We last saw Ms Mordaunt at the Coronation, but for this special evening assembly, she’d no giant sword – only her finger, to be stabbed in the direction of Ms Rayner for as long as Mishal Husain (the BBC’s very own Ofsted inspector) would allow it. Rayner, in red, looked faintly murderous: as if Mordaunt had sprung an extra playground duty on her. Meanwhile, somewhere to her right, Farage was staring dreamily into the middle distance. His furious condemnation of Rishi Sunak’s hasty departure from the extended history module that was the D-Day anniversary celebrations had no purchase once Mordaunt had deemed it “completely wrong” herself (she did this early doors, treachery seemingly best served, in her mind, as scaldingly hot as a canteen treacle pudding). And so it was that the only man on the school’s staff who understands Leg Before Wicket duly checked out: eyes glazed, jaw slack. In four weeks’ time, after all, these ruddy exams will be over – and God alone knows why people are so anxious about them. Mr Farage doesn’t give a toss how much revision his students do.
Overall, the message was: don’t mention the B-word. (I mean Brexit, though other substitutes may work, and maybe we could turn this into a multiple-choice question.) It was the same three days earlier, when Sunak and Keir Starmer went head to head before Julie Etchingham on ITV – another ratty outing, this time for the more senior leadership team.

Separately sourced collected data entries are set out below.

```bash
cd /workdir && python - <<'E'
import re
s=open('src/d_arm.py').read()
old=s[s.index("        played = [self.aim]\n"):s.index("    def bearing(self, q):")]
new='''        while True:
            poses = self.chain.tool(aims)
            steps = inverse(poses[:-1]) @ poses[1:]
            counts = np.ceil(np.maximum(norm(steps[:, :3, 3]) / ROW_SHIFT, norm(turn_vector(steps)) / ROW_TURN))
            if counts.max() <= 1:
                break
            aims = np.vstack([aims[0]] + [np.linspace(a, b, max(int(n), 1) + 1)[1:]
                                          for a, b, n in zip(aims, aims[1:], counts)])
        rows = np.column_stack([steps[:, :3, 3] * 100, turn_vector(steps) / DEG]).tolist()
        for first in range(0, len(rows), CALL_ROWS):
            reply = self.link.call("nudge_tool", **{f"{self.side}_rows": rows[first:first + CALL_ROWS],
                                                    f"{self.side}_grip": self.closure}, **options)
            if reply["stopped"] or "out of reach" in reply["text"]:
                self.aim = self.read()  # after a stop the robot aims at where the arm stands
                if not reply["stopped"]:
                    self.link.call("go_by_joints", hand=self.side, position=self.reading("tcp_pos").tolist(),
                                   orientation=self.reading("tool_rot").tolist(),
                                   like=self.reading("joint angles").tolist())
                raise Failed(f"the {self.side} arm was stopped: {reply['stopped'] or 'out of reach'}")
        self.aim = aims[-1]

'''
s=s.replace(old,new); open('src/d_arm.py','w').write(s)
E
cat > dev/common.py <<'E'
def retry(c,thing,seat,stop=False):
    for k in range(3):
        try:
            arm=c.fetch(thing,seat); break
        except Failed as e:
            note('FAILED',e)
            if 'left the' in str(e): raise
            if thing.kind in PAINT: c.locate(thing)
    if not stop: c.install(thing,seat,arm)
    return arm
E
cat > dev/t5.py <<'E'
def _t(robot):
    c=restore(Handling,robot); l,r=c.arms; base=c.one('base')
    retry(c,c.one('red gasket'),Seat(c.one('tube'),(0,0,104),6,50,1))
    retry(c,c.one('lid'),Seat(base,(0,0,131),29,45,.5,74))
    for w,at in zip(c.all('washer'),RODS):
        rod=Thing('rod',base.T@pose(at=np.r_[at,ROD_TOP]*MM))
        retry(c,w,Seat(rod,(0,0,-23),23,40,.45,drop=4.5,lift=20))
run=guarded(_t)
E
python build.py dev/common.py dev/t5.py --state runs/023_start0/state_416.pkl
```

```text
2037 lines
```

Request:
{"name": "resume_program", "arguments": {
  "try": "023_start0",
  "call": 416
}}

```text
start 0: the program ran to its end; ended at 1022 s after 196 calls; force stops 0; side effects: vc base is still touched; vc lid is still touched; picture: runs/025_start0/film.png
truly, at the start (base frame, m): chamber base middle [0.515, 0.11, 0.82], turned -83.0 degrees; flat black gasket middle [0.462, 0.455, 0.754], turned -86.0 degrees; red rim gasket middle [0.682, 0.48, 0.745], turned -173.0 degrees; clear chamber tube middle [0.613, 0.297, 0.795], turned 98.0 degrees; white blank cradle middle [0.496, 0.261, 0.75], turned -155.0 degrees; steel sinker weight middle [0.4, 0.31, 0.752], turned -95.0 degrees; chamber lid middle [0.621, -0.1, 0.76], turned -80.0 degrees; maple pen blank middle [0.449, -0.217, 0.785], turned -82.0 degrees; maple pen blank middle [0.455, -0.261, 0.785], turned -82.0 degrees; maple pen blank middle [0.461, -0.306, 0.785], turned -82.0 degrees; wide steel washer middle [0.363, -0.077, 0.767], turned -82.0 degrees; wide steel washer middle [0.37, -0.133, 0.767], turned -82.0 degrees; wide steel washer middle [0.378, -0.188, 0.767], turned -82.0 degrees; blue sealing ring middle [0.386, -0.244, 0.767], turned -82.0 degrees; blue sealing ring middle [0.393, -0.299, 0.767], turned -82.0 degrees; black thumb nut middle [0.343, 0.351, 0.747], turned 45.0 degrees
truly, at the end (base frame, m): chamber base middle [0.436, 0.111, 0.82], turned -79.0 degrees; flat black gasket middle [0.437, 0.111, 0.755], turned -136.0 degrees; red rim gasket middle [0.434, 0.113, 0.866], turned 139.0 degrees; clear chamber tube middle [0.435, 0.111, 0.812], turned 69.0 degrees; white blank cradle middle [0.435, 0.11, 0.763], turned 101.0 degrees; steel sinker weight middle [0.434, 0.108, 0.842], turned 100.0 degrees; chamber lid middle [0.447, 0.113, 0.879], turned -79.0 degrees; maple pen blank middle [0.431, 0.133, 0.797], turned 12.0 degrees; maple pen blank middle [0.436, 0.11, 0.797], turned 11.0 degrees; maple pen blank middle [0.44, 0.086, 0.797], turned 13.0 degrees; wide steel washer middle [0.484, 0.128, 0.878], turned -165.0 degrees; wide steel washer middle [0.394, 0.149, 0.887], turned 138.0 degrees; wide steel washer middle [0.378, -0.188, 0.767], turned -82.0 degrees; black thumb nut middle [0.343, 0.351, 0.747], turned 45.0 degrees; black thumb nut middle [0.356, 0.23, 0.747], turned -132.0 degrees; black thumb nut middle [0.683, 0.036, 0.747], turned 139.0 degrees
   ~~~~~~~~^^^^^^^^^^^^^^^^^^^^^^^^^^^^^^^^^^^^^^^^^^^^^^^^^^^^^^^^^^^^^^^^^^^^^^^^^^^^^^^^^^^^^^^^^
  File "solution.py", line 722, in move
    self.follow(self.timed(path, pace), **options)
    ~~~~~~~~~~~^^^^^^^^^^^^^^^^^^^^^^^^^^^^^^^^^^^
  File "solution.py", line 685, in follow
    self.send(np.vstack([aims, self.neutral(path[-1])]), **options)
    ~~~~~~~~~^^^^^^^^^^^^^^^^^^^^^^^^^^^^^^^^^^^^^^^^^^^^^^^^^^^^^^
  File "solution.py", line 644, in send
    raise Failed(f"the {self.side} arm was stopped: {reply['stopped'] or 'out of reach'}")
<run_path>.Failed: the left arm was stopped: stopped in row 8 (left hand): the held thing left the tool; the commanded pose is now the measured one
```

Again, there was a lot of shouting, mostly over the £2,000 Mr Sunak believes Mr Starmer is going to charge the sixth form for their next ski trip (or something – in fact, Sunak’s figures might as well have had to do with the cost of five nights in Courchevel for all their basis in reality).
“Gentlemen, lower your voices!” said Etchingham, whose energy is very Julie Andrews in Mary Poppins at these moments. Personally, I couldn’t tell how it had gone: if Sunak seemed snippy, Starmer seemed slow as a manatee. But on social media, Michael Gove was already frantically doing his marking in capital letters. “THE. CAT. IS. OUT. OF. THE. BAG,” he typed – a new and charming variation on “please try harder” that suggested to me a certain amount of panic.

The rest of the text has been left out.